Great cake that makes use of any leftover cranberry sauce you might have after a Thanksgiving dinner.
Ingredients
- 1 1/2 cups homemade cranberry sauce (or 1 14-ounce can)
- 1 tablespoon brown sugar
- 3½ tablespoons juice and 3 tablespoons grated zest from 2 lemons
- Salt
- 2¾ cups all-purpose flour
- 1½ teaspoons baking powder
- 1 teaspoon baking soda
- ¾ cup buttermilk
- 1⅓ cups granulated sugar
- 2 sticks unsalted butter, at room temperature and cut into chunks
- 3 large eggs
- 1⅛ teaspoons vanilla extract
Directions
- Set the rack in the middle position and heat the oven to 350 degrees. Spray a 10-inch nonstick Bundt pan liberally with baking spray and set aside.
- In a medium bowl, whisk together the cranberry sauce, brown sugar, 1½ teaspoons lemon juice, and a pinch of salt, and set aside.

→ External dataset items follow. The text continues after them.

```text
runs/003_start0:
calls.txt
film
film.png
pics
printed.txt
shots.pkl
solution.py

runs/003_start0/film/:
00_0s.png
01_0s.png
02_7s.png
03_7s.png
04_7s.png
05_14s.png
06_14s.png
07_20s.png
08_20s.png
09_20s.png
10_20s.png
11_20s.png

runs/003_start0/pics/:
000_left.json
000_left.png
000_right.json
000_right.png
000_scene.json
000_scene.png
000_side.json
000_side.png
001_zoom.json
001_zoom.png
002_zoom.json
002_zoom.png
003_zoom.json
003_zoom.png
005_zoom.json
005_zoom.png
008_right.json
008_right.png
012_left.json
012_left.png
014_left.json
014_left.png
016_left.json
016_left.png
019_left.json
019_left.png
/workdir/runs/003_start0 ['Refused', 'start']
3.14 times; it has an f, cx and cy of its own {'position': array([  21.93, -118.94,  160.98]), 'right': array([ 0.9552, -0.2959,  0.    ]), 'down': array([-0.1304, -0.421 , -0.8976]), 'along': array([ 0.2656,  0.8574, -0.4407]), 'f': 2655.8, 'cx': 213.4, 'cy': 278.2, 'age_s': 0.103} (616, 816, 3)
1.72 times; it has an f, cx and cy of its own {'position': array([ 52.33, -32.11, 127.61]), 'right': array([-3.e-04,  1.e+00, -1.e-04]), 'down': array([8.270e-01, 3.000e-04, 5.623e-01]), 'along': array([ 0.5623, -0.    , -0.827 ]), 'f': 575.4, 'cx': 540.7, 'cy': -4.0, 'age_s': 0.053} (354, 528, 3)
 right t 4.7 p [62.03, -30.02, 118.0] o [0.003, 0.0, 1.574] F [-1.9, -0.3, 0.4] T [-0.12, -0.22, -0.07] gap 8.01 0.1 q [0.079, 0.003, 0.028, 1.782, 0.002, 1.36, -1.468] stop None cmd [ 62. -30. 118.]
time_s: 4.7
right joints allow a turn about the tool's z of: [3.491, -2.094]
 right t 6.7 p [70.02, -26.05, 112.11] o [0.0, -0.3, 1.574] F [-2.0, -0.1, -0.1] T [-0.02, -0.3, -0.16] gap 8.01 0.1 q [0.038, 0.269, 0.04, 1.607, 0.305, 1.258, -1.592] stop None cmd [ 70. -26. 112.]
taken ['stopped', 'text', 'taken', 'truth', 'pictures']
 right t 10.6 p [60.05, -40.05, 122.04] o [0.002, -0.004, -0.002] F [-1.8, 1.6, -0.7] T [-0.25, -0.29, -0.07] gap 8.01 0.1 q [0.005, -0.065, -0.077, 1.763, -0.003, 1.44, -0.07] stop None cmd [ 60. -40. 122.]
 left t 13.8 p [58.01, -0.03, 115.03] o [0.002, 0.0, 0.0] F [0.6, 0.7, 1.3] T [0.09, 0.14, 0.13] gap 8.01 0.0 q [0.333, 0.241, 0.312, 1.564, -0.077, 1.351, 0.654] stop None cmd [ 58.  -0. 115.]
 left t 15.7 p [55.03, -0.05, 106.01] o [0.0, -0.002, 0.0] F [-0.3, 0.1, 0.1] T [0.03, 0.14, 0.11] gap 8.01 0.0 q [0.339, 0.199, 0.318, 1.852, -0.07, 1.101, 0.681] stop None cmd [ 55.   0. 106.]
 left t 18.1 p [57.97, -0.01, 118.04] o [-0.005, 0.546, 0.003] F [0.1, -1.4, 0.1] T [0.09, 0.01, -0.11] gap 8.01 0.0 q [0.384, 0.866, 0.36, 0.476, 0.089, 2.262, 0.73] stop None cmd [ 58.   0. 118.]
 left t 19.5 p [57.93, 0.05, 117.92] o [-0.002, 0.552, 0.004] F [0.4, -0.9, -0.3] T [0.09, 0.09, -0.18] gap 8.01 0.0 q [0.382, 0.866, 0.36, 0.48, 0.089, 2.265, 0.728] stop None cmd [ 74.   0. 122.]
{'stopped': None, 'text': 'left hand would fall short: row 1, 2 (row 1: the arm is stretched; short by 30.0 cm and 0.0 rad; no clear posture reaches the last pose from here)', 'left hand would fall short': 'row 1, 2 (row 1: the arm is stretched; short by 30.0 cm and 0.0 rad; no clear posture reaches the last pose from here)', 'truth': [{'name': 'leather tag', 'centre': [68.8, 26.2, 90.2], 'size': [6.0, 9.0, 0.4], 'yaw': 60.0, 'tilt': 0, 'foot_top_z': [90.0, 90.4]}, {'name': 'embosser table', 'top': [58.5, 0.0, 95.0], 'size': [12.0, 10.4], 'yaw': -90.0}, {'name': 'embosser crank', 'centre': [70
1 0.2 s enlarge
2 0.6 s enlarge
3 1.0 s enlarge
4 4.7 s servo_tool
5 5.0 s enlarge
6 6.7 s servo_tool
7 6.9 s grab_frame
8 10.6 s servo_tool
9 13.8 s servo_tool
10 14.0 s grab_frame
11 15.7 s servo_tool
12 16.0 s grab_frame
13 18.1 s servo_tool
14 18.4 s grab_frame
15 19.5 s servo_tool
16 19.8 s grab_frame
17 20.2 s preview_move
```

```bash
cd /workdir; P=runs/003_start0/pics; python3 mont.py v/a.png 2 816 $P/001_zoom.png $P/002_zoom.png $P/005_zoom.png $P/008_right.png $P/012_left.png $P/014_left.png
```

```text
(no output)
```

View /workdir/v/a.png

In another bowl, whisk the flour, baking powder, baking soda, and ½ teaspoon salt, and set aside. In a third (nonreactive) bowl, whisk ¾ cup buttermilk and 3 tablespoons lemon juice and set aside.
- With a hand-held or standing mixer at medium speed, beat the granulated sugar and lemon zest until moist and fragrant, about 30 seconds.

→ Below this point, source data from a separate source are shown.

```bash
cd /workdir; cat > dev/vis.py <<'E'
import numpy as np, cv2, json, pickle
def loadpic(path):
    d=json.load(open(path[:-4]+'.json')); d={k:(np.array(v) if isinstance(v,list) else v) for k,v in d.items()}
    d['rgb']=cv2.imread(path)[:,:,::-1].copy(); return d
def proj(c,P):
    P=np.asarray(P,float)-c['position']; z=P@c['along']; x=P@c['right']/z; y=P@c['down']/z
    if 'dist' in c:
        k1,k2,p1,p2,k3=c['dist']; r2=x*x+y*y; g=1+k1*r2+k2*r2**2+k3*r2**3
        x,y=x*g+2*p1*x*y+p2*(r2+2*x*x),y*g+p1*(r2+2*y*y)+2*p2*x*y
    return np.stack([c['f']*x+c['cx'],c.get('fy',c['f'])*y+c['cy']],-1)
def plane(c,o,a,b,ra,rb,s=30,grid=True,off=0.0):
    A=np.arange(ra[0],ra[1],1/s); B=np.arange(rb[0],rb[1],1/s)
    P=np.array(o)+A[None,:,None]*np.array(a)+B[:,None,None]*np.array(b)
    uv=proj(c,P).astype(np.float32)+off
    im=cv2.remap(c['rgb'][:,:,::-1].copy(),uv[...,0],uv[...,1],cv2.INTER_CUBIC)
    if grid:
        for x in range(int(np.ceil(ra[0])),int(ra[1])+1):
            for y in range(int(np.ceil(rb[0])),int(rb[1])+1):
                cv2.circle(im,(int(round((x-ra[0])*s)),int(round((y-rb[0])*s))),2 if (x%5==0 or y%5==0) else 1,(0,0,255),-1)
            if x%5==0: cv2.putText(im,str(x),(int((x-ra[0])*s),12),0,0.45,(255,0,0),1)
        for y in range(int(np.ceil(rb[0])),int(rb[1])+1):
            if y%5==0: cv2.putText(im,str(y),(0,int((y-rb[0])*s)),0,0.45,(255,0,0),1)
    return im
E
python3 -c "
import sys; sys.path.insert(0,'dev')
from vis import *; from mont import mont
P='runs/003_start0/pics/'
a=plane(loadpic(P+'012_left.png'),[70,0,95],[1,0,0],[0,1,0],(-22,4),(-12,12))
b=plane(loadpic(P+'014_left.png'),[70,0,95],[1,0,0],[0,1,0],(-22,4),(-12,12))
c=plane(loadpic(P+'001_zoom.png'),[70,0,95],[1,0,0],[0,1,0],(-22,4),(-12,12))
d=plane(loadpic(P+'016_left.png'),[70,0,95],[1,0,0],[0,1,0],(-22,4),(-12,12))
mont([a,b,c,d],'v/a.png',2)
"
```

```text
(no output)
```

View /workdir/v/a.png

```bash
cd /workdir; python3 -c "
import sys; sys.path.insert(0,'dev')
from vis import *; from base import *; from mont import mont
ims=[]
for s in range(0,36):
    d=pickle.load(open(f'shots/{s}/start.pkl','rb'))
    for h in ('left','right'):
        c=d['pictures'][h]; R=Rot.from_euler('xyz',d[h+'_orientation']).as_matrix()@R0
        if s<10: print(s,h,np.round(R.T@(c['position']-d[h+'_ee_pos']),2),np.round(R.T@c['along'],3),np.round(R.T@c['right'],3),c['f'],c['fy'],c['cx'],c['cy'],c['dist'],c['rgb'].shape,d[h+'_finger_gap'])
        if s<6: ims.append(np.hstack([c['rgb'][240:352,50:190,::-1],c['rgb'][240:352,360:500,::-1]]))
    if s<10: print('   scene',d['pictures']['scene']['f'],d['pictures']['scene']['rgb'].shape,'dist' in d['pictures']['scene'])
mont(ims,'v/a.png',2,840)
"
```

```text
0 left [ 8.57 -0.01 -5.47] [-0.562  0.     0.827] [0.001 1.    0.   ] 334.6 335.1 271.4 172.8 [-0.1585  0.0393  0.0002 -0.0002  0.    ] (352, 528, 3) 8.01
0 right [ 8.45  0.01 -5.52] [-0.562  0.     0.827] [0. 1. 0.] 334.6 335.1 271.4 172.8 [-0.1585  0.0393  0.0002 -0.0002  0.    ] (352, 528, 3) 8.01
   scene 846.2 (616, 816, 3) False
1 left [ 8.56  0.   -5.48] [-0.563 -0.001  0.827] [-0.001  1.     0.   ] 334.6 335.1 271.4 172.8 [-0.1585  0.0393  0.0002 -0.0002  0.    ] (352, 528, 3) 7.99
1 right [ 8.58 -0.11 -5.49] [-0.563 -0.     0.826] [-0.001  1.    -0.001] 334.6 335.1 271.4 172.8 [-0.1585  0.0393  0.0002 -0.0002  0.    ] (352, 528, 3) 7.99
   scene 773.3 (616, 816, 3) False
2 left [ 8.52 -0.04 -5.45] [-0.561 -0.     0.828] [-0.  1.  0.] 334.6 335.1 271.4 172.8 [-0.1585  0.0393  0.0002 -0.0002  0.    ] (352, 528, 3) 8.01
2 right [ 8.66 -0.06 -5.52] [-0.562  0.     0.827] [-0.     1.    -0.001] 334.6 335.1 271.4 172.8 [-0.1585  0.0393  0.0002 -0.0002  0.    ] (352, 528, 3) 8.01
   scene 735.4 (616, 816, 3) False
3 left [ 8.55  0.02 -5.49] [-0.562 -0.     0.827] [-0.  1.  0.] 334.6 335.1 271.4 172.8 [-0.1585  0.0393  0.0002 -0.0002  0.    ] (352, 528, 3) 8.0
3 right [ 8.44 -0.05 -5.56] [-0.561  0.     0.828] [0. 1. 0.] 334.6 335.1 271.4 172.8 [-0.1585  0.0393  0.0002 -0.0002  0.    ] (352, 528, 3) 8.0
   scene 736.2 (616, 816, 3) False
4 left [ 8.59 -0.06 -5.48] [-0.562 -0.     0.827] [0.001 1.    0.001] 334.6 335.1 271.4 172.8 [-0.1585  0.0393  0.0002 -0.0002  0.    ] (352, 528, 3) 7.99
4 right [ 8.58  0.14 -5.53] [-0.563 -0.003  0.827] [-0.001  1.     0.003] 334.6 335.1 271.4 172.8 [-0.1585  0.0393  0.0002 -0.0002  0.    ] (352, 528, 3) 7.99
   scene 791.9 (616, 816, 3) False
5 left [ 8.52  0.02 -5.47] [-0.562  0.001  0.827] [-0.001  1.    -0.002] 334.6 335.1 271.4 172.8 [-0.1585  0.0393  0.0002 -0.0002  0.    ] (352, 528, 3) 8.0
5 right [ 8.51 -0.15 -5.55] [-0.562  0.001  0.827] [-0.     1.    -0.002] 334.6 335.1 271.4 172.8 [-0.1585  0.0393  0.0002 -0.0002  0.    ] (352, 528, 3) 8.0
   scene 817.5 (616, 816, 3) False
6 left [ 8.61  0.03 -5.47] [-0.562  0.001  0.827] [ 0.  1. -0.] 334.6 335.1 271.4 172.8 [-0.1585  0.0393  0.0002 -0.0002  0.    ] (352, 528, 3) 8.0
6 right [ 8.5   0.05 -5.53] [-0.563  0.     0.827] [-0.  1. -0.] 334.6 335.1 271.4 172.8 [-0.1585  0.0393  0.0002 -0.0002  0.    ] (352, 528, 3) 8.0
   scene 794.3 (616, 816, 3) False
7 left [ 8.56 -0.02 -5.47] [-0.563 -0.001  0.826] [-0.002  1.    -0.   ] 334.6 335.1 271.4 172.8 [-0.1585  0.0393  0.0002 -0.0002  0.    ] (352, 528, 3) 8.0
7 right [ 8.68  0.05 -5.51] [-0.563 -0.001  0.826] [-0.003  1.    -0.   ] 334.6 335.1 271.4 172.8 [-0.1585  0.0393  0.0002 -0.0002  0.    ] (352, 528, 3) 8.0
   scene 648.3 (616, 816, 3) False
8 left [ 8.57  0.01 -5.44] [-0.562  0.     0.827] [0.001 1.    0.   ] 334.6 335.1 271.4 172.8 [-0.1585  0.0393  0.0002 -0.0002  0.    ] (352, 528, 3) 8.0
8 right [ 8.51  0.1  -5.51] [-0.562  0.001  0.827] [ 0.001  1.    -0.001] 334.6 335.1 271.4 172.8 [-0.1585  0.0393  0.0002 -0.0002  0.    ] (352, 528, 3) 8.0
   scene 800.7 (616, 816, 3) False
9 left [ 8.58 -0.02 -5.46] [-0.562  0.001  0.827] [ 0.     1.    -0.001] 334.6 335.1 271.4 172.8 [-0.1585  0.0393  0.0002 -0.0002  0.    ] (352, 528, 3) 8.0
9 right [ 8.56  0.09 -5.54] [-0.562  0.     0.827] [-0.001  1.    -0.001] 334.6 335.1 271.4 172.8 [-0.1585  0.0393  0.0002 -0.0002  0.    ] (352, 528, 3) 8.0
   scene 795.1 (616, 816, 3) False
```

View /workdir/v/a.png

- Add the butter, and beat at medium-high speed until pale and fluffy, about 3 minutes, stopping once or twice to scrape down the sides of the bowl.
- Add the eggs one at a time, beating well after each.
- Add 1 teaspoon vanilla, beat well, and scrape again.
- Reduce mixer speed to low; add about one-third of flour mixture, followed by half of the buttermilk mixture, mixing until just incorporated after each addition, about 5 seconds.
- Repeat using half of remaining flour mixture and all of remaining buttermilk mixture. Scrape again and add remaining flour mixture; increase mixer speed to medium-low and mix until batter is thoroughly combined, about 15 seconds.
- Scrape half the batter into the pan and spread evenly.
- Pour the cranberry mixture over the batter and with a dinner knife make shallow swirls.
- Add the remaining batter evenly, smooth the surface, and bake until the cake is deep golden brown, feels firm to the touch, and a long toothpick or wooden skewer inserted into the cake comes out clean, 45 to 55 minutes.
- Place the cake on a wire rack and cool for about 15 minutes; turn the cake out, place it right side up onto the rack, and cool to room temperature.
Note: Original recipe called for a glaze to be drizzled on top, but the cake is sweet enough that it doesn’t need it. A light sprinkle of powdered sugar can pretty it up if you’d like.